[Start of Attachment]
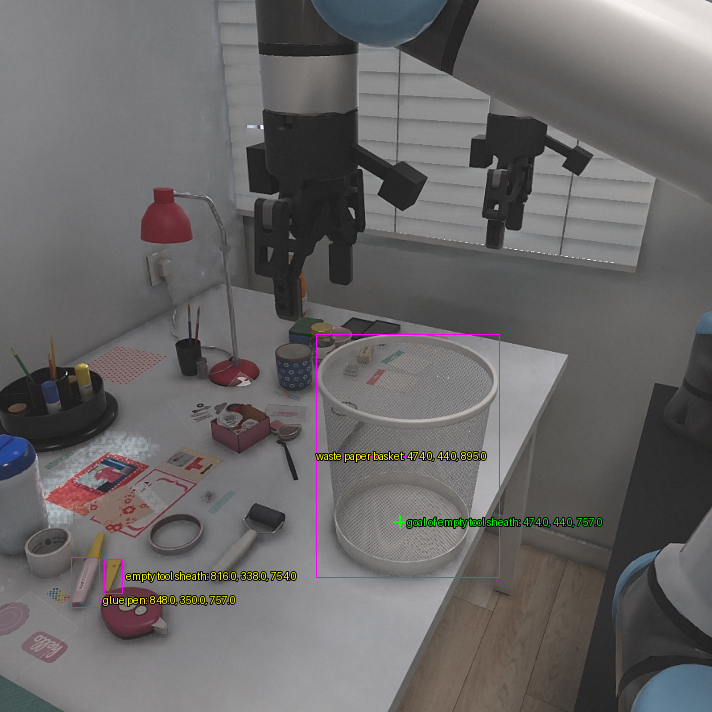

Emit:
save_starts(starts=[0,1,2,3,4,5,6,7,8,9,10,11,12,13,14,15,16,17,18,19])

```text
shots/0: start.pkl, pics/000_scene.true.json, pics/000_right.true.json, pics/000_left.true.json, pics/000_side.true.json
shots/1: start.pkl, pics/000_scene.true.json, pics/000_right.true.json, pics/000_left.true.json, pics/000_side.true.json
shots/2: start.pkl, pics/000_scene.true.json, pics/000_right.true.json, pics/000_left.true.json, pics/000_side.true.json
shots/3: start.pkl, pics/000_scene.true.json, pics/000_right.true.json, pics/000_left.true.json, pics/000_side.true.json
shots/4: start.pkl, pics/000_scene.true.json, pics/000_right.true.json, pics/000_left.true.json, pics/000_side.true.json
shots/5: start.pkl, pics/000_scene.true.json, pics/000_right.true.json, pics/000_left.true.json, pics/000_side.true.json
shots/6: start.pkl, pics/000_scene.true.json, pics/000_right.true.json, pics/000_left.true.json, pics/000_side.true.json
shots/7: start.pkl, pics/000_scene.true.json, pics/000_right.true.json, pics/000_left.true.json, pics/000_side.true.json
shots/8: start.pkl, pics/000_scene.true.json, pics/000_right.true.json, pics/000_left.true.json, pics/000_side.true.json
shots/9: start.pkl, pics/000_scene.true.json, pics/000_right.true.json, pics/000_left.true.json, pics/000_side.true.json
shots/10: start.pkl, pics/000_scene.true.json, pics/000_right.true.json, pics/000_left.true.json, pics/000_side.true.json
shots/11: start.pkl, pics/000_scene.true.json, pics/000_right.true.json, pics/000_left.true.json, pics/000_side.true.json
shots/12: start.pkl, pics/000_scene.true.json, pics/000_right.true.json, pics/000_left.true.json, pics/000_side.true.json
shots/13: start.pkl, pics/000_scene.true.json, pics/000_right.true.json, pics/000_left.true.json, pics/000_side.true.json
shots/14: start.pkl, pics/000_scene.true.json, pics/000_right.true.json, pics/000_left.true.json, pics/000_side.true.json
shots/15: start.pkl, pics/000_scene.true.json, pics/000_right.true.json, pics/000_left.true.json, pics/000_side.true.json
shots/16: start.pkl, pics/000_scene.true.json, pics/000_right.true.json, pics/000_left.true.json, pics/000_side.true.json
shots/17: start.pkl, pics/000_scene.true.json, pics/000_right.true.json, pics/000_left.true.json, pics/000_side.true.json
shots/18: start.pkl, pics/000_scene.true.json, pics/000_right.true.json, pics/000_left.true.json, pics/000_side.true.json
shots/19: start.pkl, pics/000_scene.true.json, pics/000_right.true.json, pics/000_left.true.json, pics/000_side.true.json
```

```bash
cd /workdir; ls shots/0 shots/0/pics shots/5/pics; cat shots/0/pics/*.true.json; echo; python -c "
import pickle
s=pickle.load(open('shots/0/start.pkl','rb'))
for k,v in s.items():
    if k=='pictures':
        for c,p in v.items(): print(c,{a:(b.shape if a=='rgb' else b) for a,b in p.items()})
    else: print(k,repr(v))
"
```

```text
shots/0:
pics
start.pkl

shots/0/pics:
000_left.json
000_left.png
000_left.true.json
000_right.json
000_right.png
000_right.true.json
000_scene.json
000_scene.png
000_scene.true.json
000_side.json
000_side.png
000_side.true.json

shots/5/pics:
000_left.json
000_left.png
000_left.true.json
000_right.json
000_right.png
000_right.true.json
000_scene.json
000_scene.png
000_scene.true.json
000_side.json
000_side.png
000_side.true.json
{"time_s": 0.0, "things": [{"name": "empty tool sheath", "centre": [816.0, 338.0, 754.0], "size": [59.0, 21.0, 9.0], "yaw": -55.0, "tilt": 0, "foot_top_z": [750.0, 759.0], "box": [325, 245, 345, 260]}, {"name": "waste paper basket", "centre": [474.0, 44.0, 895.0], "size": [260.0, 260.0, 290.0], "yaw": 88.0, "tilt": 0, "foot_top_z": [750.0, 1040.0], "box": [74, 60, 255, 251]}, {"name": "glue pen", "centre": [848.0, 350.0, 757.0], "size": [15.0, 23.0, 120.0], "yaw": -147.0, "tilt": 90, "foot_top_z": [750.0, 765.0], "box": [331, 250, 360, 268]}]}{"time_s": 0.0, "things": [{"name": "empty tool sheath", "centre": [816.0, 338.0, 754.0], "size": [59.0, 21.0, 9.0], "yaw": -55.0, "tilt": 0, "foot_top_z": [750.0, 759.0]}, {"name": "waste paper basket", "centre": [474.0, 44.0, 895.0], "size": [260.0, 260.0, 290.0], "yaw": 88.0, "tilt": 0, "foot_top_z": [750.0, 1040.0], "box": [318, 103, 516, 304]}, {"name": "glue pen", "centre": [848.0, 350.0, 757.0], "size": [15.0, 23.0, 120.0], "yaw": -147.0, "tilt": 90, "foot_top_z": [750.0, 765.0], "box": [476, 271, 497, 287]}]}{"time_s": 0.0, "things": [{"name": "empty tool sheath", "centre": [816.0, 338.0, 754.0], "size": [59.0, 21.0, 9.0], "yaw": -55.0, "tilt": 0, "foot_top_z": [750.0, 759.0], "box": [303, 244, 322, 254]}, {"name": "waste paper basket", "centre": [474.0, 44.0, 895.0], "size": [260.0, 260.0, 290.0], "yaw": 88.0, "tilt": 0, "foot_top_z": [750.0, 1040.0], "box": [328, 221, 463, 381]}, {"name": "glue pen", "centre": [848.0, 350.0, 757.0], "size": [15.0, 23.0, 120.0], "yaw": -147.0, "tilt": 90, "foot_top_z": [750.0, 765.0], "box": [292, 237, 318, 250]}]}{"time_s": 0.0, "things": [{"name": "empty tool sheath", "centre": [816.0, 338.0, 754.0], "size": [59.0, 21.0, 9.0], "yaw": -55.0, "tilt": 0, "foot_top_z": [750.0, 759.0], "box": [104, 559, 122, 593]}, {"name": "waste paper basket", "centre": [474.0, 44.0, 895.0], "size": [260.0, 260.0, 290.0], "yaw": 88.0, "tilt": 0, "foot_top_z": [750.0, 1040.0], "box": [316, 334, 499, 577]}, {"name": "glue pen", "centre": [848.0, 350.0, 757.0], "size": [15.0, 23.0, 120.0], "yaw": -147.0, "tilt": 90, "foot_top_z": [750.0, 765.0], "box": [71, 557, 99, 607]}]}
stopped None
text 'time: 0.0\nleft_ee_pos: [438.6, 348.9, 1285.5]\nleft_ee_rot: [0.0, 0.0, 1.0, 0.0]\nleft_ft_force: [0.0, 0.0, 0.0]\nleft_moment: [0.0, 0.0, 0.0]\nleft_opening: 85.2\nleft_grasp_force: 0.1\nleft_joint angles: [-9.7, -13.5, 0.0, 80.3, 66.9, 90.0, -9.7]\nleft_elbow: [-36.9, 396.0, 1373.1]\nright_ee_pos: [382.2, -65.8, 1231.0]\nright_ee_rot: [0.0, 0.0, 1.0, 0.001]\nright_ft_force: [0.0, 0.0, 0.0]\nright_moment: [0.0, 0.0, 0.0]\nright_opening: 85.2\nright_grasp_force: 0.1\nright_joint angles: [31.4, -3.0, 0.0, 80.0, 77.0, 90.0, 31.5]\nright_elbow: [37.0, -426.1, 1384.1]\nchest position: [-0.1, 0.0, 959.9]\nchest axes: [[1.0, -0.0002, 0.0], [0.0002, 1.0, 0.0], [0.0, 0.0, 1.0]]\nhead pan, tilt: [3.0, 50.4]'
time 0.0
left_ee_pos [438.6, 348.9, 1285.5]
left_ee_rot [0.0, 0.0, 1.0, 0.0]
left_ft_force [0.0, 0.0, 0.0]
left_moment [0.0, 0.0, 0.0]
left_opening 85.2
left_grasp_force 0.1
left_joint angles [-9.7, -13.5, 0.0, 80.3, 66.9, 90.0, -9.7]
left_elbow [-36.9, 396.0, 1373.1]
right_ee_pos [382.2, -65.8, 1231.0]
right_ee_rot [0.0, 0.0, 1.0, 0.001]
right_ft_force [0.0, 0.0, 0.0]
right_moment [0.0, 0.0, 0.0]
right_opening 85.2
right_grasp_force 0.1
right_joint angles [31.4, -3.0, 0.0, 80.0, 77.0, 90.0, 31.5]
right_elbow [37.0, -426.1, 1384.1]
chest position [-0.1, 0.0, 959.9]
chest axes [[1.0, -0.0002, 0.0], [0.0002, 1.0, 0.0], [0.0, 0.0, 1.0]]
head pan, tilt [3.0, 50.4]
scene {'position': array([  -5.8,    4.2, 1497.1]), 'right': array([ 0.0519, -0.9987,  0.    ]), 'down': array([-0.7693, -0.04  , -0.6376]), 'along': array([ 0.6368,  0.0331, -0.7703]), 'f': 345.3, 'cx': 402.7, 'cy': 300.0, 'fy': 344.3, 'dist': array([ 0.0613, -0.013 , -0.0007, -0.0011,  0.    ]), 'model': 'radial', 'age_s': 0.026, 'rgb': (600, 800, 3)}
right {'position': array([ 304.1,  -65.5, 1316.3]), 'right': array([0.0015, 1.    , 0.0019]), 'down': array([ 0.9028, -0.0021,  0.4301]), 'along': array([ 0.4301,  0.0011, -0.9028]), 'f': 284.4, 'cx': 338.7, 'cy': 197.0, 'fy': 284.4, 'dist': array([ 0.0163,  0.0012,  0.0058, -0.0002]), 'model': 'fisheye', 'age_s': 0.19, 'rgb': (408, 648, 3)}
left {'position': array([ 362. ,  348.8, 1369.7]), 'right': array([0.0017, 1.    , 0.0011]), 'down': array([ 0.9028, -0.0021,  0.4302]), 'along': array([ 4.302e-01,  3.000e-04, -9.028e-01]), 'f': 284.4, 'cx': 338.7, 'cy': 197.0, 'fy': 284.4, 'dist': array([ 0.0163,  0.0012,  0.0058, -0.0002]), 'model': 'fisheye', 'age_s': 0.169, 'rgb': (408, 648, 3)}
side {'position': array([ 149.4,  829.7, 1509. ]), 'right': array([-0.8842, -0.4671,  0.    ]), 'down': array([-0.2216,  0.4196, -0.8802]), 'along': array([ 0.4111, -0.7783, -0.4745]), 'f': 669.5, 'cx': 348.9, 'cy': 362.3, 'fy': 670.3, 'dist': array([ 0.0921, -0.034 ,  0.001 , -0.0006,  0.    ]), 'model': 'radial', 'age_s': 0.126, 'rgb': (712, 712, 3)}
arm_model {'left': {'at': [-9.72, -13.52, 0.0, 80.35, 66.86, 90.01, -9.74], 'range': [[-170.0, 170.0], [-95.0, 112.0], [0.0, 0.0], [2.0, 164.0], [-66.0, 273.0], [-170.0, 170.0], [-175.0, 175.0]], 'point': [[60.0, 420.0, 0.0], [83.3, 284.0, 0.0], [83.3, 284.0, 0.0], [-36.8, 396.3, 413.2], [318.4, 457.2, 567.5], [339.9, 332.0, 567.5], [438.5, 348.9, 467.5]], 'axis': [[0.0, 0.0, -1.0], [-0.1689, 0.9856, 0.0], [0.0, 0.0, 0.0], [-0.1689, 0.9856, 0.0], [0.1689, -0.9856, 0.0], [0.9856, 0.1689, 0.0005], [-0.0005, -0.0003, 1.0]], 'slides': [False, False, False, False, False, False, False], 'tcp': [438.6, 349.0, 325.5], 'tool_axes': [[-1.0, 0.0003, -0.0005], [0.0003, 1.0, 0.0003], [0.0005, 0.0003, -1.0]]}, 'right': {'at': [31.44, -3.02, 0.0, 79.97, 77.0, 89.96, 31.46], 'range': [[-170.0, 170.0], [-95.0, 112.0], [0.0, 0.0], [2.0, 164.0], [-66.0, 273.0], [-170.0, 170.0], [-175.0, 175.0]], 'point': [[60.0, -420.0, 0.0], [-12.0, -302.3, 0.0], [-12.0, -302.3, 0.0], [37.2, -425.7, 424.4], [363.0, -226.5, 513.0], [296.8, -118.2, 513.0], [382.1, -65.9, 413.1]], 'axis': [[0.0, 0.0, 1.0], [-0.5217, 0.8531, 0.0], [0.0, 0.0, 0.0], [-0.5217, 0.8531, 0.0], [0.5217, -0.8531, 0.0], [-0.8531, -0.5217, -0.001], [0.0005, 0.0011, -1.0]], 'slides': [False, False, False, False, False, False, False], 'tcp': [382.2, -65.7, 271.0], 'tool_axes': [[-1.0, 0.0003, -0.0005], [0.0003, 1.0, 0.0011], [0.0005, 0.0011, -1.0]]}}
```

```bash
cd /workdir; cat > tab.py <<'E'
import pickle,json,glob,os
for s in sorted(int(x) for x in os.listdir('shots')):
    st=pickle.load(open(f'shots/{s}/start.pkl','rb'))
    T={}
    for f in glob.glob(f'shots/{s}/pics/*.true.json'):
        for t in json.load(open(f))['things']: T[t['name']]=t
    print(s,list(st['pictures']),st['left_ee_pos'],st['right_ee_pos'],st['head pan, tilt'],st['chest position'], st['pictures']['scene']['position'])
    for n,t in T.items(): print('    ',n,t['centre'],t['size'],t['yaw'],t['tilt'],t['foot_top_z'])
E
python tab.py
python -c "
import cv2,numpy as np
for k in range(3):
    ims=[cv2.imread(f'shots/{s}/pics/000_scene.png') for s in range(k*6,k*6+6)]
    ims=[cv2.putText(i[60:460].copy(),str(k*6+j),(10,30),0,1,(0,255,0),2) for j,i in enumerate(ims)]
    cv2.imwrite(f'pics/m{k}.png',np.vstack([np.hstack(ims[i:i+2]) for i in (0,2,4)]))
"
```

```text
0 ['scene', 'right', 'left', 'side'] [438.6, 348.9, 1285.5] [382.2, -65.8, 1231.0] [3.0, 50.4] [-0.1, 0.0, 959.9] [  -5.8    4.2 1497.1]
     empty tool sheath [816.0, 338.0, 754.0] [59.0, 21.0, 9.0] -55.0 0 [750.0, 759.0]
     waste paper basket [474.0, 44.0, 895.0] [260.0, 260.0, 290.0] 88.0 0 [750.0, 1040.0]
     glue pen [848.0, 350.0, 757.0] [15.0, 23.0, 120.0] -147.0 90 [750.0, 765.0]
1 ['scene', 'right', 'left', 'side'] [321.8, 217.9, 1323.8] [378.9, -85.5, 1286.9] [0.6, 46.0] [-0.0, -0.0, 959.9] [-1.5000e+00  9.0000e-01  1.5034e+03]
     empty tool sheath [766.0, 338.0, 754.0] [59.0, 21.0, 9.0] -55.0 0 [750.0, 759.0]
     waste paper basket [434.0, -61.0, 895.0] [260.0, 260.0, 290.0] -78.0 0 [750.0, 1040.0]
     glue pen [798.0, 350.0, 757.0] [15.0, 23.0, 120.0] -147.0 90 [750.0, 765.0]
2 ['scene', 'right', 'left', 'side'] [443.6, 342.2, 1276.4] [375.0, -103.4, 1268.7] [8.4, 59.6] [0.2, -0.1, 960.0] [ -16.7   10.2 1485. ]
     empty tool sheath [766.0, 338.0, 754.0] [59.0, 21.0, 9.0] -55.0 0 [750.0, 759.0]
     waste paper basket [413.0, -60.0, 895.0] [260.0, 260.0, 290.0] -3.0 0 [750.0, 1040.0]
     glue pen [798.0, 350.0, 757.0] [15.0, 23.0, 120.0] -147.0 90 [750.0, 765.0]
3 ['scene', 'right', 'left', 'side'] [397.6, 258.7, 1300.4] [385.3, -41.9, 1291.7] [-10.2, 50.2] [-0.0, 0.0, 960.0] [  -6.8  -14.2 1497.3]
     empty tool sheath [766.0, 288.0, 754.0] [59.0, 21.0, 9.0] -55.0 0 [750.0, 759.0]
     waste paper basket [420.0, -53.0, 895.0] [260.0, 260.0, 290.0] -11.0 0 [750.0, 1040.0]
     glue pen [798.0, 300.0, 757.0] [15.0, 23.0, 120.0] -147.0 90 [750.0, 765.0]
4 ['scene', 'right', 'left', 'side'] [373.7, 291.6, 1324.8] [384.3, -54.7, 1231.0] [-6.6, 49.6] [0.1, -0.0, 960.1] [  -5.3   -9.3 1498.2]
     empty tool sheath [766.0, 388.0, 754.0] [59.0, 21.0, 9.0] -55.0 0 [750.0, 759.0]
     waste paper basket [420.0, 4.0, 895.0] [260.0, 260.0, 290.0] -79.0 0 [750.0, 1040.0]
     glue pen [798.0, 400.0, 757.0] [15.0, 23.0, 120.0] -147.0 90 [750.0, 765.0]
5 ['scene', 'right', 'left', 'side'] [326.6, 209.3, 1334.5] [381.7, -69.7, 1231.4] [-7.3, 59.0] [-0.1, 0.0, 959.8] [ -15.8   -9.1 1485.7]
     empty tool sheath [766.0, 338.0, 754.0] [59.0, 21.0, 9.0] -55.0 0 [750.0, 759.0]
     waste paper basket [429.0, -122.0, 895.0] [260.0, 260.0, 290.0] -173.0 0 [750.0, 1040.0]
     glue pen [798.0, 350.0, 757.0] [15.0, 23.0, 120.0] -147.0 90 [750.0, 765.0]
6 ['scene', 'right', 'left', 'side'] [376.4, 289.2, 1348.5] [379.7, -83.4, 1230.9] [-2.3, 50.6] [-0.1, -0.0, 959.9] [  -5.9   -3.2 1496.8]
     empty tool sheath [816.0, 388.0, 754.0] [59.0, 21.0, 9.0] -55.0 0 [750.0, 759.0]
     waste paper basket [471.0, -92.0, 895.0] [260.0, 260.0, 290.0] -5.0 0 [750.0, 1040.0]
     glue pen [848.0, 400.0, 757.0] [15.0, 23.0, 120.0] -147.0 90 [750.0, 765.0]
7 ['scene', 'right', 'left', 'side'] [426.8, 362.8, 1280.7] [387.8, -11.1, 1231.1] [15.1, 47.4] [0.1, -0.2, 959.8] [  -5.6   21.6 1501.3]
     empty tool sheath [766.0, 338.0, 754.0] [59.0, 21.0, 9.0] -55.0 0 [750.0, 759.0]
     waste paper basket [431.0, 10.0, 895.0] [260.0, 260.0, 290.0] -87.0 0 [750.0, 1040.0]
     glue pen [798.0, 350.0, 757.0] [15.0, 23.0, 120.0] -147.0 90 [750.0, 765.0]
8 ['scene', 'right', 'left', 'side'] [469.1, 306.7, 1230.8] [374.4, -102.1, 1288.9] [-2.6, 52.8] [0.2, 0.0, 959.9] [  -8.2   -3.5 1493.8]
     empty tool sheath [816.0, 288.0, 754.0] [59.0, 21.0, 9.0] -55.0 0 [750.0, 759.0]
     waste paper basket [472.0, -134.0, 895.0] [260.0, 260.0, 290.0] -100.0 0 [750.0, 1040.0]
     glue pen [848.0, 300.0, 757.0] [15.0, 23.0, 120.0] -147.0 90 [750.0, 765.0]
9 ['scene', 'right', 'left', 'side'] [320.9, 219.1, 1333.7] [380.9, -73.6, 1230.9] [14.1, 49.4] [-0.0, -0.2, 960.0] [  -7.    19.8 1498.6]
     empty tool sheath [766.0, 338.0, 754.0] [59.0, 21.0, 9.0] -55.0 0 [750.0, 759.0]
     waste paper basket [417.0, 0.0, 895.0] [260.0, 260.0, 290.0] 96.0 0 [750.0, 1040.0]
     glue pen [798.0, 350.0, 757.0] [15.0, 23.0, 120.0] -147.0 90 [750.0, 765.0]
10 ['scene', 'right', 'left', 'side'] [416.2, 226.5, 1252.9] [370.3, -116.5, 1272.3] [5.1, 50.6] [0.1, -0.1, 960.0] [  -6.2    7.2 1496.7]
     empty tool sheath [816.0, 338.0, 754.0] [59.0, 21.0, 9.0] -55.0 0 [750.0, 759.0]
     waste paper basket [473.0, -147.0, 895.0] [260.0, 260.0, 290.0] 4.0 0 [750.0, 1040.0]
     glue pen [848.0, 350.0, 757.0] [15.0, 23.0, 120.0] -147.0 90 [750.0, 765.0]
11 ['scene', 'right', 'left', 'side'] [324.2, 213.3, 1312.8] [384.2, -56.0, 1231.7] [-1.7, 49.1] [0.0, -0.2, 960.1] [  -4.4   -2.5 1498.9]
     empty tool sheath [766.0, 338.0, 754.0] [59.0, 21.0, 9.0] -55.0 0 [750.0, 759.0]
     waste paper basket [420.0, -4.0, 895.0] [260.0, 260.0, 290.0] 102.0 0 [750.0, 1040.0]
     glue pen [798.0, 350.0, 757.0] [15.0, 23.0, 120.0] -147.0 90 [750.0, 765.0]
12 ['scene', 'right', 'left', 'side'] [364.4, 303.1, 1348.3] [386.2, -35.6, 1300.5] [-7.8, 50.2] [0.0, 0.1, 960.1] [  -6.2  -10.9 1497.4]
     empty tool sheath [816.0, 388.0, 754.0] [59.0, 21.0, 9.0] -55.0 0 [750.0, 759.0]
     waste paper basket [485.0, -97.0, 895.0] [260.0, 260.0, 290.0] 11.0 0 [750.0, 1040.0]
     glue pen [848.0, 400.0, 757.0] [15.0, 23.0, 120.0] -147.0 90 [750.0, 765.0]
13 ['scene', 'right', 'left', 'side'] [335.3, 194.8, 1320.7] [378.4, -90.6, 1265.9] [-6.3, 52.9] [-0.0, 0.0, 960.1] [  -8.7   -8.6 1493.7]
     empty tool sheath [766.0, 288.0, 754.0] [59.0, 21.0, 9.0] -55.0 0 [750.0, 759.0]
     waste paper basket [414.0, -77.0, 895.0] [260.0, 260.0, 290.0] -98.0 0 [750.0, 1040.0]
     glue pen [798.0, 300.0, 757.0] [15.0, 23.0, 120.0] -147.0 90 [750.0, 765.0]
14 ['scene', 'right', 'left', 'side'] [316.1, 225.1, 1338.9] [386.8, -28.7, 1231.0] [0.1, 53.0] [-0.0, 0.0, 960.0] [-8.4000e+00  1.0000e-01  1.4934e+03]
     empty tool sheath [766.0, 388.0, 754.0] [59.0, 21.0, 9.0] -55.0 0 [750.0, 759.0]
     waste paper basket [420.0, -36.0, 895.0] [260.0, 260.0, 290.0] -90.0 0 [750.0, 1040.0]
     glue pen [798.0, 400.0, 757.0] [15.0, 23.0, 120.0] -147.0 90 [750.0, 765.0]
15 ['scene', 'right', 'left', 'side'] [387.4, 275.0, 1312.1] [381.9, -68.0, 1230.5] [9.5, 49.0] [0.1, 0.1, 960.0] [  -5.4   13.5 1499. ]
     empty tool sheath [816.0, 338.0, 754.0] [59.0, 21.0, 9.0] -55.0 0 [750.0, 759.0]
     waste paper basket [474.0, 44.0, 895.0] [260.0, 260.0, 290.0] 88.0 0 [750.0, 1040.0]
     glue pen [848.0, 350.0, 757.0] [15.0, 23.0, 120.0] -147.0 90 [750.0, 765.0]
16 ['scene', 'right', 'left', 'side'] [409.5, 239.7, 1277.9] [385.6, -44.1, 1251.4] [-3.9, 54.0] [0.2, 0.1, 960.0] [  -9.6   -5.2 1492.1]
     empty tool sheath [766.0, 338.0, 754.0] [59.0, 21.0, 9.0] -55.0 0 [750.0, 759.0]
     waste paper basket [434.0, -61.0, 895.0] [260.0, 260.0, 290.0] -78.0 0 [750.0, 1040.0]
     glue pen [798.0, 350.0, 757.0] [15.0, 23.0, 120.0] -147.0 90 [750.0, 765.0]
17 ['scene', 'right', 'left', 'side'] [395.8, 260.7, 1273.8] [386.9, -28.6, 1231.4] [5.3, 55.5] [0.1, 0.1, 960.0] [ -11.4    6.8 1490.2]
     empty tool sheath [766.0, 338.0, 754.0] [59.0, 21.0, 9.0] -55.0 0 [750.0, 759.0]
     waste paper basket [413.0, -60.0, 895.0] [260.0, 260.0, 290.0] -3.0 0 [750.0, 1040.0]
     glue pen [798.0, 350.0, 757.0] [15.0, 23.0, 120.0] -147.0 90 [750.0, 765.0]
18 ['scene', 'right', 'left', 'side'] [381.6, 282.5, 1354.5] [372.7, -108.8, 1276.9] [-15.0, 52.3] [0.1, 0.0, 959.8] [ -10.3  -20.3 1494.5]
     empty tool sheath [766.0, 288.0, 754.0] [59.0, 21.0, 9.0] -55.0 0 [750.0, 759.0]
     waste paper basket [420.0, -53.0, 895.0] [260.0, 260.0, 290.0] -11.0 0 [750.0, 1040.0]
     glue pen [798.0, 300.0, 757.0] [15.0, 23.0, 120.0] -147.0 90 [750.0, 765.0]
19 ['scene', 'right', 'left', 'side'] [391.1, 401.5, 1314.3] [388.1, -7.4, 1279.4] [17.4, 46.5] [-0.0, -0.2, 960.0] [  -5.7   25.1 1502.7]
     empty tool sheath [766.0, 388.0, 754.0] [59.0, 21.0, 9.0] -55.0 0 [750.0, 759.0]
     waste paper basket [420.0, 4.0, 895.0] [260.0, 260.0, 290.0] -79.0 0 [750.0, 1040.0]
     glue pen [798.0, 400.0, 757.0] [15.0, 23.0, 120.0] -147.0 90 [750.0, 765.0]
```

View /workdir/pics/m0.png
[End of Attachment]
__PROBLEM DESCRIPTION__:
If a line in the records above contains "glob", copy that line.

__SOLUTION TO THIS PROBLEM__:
import pickle,json,glob,os
    for f in glob.glob(f'shots/{s}/pics/*.true.json'):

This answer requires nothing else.